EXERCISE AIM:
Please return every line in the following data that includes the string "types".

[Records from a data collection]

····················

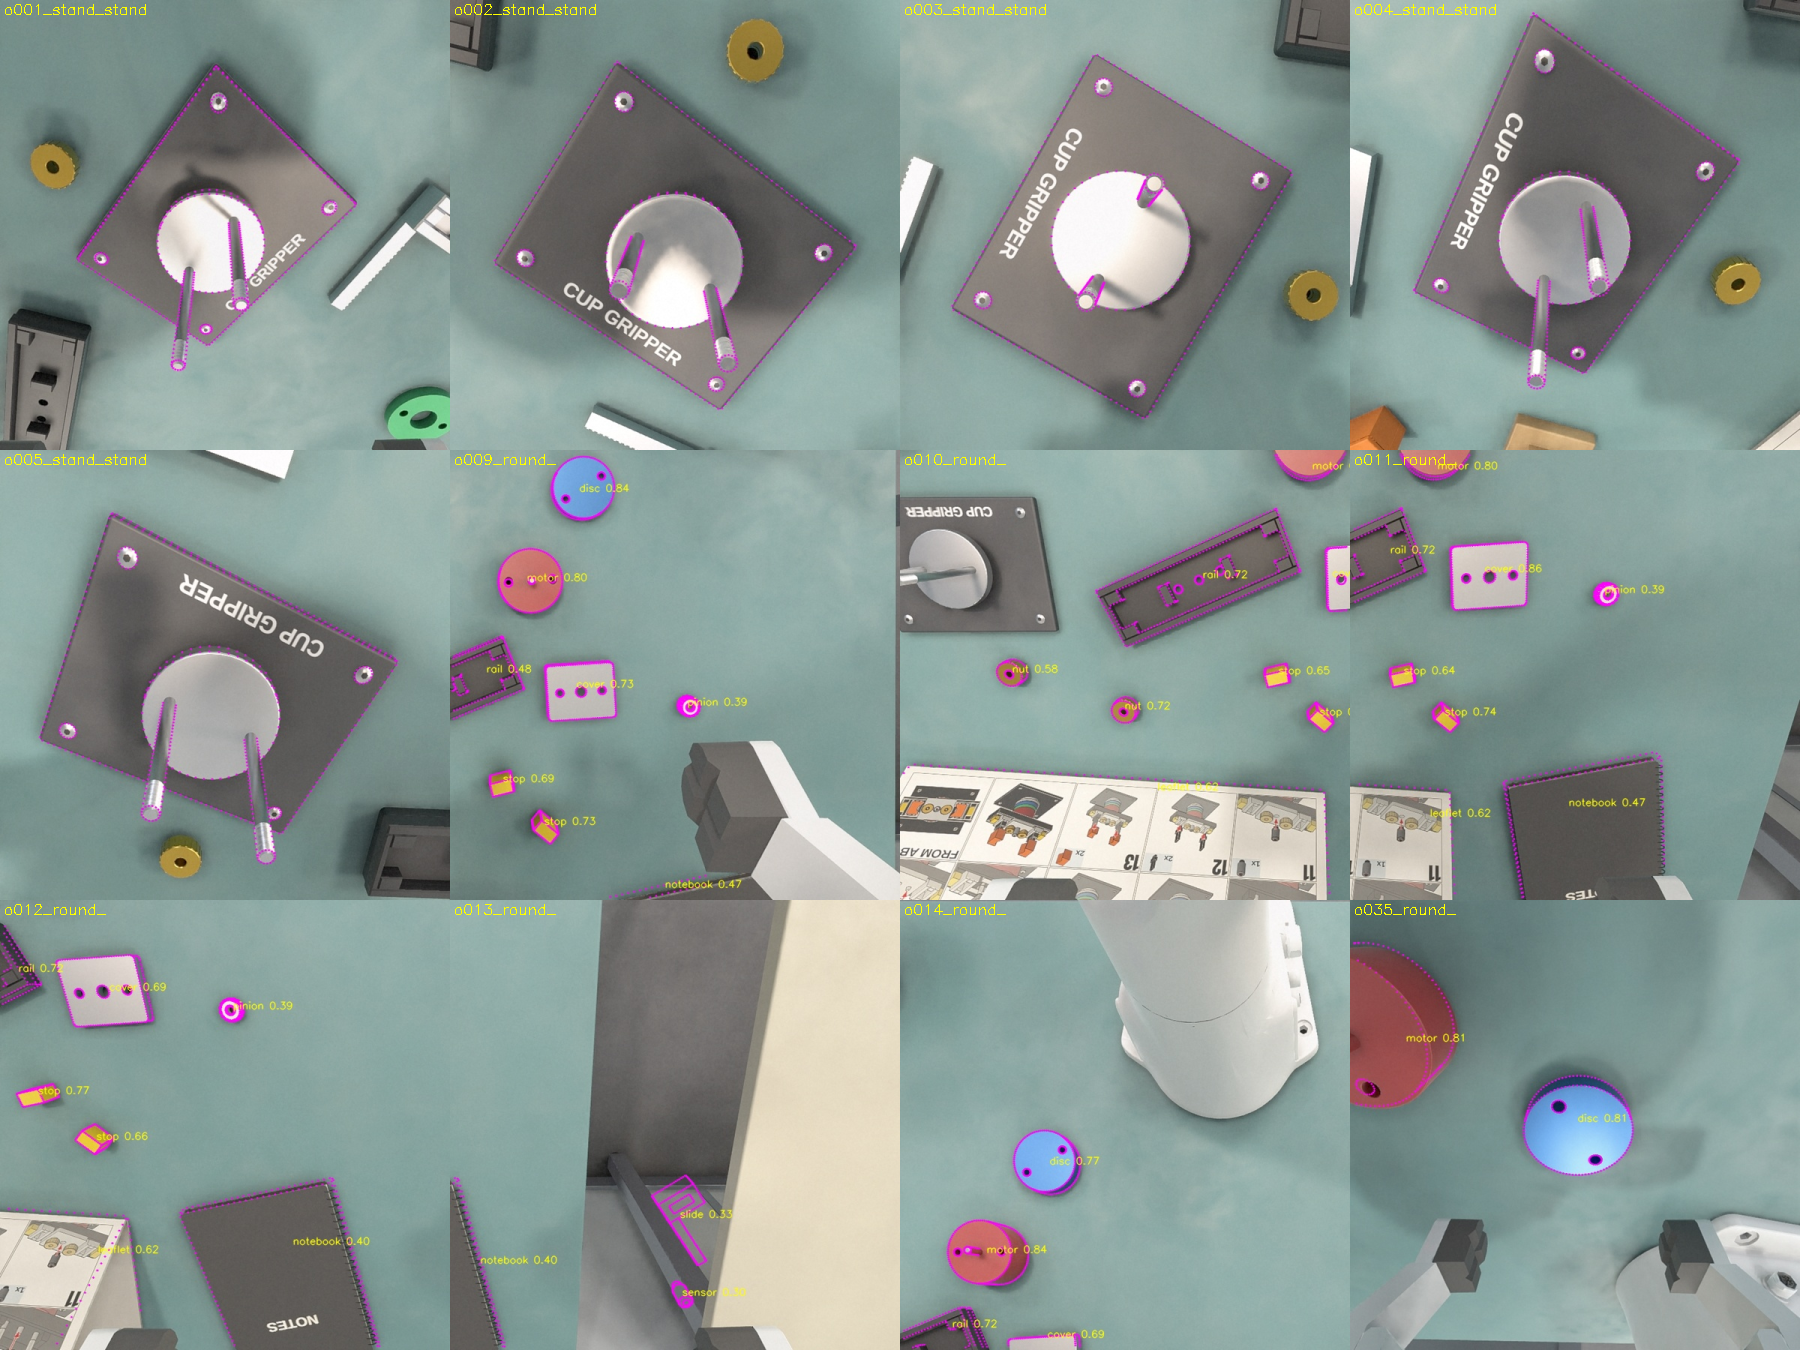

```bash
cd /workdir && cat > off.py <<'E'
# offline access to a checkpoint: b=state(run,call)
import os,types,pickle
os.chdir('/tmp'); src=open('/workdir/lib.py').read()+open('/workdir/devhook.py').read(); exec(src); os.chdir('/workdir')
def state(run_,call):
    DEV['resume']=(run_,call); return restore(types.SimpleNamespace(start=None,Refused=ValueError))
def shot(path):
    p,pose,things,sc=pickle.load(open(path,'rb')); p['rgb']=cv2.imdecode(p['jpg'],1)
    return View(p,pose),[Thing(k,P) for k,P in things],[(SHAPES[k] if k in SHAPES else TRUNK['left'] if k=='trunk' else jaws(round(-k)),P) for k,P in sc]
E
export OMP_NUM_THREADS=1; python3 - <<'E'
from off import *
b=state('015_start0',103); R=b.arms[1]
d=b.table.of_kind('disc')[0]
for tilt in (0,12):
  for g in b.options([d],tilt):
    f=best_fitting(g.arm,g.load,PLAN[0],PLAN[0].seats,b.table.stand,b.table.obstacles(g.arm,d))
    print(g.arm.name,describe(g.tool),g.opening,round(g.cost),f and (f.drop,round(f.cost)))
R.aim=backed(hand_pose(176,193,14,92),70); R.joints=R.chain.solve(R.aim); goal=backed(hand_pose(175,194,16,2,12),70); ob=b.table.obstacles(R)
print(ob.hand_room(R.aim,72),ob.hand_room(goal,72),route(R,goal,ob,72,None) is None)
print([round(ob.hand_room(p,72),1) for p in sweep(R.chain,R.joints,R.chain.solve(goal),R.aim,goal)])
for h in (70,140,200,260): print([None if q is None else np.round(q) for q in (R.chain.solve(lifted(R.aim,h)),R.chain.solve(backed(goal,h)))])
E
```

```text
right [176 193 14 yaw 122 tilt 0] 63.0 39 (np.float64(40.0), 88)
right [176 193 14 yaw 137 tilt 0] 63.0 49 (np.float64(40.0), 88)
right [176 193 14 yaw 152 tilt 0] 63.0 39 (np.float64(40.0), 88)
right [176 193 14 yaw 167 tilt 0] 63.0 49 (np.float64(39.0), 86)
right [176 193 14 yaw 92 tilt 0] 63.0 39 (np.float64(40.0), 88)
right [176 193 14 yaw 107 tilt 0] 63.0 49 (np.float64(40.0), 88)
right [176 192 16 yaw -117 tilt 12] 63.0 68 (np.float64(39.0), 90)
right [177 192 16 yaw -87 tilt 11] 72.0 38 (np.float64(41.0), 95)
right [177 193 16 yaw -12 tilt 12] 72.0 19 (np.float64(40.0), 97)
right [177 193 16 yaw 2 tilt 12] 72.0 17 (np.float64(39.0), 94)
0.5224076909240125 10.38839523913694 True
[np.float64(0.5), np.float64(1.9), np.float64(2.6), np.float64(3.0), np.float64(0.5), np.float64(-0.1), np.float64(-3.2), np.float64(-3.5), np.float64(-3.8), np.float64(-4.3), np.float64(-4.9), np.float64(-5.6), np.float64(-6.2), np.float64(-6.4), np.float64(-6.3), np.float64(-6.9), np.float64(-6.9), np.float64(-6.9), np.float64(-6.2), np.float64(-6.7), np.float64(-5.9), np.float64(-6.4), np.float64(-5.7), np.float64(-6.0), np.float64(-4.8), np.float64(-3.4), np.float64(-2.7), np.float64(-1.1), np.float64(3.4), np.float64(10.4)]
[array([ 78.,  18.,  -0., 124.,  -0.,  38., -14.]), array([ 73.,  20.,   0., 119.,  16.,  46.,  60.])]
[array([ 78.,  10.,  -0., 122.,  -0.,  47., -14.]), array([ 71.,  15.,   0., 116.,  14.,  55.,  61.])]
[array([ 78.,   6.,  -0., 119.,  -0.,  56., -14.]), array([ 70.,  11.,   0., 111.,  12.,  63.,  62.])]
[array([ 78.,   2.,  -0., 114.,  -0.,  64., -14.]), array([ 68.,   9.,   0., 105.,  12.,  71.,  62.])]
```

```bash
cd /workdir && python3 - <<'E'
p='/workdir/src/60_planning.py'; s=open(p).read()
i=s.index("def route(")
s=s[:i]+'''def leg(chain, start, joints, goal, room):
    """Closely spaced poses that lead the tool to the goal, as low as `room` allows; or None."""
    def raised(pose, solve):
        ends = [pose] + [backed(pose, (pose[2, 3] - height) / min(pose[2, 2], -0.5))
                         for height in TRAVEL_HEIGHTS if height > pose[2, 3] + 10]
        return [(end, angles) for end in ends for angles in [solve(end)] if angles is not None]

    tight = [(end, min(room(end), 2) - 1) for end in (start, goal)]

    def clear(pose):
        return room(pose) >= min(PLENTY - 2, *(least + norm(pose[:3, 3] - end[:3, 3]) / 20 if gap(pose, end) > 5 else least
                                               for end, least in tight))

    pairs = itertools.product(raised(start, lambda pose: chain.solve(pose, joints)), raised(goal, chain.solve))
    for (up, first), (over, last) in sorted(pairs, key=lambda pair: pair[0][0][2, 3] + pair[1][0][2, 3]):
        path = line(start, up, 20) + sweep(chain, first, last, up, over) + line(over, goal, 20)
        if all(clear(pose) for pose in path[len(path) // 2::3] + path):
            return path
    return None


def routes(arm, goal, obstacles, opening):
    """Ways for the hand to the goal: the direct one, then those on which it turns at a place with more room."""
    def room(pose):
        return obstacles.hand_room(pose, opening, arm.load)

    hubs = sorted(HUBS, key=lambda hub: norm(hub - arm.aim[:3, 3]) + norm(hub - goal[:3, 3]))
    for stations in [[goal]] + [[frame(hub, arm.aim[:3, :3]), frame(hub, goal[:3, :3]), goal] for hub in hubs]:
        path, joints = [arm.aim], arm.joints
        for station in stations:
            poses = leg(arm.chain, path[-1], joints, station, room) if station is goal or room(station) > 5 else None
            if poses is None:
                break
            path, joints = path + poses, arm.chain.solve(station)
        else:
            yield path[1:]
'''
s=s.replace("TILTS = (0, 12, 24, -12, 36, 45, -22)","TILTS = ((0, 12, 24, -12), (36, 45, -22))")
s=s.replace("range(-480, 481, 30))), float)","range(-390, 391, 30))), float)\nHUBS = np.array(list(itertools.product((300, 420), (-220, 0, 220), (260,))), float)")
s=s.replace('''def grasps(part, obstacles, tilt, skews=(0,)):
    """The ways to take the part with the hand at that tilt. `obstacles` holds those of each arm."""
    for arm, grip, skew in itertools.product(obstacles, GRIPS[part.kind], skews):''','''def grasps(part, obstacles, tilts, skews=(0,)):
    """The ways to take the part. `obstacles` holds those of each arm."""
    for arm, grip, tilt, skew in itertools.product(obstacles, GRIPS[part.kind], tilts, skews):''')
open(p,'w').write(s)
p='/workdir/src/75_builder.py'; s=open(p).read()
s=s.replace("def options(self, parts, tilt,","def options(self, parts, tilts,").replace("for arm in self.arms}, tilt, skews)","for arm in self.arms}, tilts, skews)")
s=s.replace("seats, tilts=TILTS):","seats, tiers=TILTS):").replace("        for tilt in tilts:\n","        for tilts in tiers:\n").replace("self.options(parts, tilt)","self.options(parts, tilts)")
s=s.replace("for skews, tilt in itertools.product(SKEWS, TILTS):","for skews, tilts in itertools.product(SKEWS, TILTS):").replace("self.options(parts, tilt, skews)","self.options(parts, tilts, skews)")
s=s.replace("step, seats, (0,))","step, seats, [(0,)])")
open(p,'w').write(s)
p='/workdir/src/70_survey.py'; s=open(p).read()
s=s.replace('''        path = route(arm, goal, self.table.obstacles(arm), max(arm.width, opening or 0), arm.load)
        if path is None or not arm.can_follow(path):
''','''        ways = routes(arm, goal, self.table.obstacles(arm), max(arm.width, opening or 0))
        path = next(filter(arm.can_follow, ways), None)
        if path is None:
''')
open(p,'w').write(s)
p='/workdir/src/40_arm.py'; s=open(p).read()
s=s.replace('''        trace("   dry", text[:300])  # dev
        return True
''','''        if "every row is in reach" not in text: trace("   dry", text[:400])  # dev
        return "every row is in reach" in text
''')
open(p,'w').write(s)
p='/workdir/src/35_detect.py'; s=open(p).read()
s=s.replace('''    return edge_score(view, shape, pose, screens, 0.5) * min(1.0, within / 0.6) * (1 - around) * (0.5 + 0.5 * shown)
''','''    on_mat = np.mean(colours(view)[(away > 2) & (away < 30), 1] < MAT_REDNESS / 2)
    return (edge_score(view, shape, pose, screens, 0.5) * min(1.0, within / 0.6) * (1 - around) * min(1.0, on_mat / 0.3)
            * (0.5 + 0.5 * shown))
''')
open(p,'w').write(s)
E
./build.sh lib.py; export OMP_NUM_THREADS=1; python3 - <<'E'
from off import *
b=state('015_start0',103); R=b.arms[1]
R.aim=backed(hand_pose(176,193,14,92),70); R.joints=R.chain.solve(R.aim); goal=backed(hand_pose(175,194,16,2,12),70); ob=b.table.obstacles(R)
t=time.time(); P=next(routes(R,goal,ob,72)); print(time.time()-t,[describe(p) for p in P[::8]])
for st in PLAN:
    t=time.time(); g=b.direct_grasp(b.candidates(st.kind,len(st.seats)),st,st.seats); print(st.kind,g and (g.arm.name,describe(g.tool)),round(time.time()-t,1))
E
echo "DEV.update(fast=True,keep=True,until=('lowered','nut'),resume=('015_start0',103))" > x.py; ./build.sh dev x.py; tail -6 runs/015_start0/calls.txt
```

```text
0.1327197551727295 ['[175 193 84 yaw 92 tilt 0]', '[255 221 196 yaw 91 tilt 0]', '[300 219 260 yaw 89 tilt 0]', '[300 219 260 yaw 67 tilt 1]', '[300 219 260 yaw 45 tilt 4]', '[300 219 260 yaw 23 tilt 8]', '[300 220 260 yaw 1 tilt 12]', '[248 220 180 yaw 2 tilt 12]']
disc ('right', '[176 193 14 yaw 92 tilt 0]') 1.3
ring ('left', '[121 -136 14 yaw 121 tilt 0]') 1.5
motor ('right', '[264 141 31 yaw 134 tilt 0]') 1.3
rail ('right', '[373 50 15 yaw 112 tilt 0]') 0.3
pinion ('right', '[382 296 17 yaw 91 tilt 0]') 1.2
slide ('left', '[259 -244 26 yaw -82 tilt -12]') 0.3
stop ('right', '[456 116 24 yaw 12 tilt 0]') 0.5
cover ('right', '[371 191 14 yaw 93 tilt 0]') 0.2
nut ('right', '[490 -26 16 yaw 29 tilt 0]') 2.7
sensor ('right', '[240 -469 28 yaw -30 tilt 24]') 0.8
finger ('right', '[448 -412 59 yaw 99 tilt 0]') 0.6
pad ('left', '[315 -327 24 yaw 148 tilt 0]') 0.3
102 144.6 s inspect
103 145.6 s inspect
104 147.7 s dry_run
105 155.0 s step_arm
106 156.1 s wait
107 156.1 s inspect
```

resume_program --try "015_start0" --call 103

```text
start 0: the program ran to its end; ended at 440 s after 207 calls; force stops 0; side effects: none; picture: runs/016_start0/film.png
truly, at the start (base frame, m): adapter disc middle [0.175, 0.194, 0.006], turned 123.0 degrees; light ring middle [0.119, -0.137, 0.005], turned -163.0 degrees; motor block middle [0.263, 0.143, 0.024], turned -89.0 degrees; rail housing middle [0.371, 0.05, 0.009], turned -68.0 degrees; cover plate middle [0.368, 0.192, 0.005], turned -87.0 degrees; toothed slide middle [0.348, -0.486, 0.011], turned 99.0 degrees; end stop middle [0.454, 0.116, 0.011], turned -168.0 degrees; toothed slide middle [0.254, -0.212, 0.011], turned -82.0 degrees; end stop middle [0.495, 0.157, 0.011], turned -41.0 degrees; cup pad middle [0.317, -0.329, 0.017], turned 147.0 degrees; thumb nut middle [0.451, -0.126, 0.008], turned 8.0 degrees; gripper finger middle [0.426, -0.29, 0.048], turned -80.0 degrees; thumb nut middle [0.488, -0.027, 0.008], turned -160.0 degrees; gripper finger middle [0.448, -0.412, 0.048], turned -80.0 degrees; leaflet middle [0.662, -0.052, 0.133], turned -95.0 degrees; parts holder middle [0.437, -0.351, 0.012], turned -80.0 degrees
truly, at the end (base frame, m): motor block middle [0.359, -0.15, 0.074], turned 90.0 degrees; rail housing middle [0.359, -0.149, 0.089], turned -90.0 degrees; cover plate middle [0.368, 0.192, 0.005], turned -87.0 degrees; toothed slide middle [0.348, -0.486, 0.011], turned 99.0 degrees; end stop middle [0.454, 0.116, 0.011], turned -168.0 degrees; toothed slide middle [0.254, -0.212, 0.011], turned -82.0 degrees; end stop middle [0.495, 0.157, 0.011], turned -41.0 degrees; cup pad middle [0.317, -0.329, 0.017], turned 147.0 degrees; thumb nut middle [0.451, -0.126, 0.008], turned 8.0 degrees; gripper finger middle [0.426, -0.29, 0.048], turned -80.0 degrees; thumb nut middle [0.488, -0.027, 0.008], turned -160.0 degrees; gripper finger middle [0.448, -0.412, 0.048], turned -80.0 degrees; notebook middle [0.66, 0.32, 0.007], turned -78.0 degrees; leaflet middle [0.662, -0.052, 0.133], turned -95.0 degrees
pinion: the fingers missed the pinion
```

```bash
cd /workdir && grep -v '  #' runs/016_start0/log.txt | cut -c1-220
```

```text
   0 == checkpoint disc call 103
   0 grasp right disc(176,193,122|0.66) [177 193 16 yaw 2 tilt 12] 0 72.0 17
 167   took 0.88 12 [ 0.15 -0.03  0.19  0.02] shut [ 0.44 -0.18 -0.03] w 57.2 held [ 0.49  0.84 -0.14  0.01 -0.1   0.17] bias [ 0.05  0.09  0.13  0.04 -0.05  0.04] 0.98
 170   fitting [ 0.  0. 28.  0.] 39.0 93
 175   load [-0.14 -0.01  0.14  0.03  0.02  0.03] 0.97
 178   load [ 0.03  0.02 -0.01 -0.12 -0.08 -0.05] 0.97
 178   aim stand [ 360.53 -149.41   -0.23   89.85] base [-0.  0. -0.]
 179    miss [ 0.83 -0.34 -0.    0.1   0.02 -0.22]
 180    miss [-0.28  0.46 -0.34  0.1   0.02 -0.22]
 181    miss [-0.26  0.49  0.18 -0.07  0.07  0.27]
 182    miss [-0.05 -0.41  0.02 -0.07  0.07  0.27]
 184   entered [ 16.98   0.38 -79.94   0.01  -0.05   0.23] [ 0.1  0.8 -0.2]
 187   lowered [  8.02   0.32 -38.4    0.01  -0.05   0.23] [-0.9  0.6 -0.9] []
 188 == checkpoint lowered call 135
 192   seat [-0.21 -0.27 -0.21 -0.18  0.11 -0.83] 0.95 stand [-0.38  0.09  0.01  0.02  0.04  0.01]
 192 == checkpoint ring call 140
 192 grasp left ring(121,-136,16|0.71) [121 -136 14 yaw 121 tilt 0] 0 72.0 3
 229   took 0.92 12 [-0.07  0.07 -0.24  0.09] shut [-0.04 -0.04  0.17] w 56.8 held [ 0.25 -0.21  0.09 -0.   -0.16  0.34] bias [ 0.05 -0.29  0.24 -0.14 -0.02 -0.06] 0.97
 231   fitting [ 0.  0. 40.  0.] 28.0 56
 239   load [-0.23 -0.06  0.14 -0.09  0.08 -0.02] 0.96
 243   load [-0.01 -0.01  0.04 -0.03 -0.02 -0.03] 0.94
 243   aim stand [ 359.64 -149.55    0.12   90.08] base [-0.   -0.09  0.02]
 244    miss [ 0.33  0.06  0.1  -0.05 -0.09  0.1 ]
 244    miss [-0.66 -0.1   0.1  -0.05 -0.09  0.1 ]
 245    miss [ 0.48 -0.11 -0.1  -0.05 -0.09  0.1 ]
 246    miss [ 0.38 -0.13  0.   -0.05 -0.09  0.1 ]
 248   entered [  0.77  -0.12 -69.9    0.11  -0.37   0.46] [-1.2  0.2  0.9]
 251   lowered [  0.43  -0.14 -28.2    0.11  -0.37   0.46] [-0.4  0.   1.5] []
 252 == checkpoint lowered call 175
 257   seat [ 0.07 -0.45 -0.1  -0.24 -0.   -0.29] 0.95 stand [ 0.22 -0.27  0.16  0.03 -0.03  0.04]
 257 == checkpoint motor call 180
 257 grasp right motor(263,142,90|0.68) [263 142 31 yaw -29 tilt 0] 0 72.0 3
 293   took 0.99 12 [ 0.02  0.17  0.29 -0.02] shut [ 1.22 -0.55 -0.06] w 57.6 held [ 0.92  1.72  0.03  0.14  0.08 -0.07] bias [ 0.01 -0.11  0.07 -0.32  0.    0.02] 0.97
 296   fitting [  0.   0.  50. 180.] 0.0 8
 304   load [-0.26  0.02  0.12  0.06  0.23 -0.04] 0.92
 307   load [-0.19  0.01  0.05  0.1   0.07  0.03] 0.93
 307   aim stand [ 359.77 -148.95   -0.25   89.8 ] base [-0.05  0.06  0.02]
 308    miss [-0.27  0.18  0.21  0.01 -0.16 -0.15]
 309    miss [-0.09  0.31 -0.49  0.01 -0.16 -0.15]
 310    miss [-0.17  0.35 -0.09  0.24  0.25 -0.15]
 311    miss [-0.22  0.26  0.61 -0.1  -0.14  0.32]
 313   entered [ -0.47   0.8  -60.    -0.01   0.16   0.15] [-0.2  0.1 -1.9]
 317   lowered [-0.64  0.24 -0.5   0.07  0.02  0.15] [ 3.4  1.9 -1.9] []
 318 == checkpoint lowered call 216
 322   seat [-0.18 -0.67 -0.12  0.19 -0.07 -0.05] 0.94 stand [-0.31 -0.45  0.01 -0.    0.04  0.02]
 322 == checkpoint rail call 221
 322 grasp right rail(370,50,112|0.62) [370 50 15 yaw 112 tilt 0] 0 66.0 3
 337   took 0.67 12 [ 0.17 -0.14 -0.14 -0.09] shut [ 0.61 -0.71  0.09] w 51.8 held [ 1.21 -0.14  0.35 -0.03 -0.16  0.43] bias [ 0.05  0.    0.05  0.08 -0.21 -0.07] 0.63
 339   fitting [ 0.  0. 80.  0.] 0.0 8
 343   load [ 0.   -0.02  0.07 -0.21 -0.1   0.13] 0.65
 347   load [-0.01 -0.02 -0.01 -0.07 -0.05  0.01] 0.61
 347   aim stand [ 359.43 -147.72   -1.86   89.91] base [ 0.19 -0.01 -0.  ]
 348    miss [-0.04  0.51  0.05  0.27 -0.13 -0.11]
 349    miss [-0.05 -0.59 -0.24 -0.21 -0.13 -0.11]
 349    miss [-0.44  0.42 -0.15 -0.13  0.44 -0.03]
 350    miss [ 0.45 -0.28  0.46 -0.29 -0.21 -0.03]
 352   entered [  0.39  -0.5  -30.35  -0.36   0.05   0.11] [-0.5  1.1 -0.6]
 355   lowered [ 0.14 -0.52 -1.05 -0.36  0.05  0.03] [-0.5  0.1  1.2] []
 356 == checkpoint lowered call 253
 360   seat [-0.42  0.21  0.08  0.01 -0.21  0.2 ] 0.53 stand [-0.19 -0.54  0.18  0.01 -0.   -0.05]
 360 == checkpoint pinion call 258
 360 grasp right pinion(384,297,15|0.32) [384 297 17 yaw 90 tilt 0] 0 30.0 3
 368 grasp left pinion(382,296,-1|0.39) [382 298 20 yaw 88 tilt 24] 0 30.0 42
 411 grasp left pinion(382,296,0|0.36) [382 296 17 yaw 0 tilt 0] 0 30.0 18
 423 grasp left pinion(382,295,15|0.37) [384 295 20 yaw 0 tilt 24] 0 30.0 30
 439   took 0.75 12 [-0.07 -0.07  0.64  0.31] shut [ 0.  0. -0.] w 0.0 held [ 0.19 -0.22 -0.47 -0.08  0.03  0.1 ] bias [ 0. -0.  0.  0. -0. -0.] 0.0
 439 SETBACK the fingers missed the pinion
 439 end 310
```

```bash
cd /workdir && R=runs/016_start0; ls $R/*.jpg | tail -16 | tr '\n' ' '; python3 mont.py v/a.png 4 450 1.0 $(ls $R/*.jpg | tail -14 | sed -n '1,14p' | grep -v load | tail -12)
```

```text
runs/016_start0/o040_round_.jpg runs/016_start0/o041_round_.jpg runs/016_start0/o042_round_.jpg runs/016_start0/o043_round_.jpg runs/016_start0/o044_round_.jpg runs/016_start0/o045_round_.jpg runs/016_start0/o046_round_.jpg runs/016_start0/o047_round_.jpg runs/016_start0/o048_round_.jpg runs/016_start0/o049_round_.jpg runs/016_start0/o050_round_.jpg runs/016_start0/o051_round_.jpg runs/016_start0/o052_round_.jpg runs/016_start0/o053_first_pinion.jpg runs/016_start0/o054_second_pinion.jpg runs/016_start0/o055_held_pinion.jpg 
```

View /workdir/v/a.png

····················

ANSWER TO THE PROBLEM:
import os,types,pickle
    DEV['resume']=(run_,call); return restore(types.SimpleNamespace(start=None,Refused=ValueError))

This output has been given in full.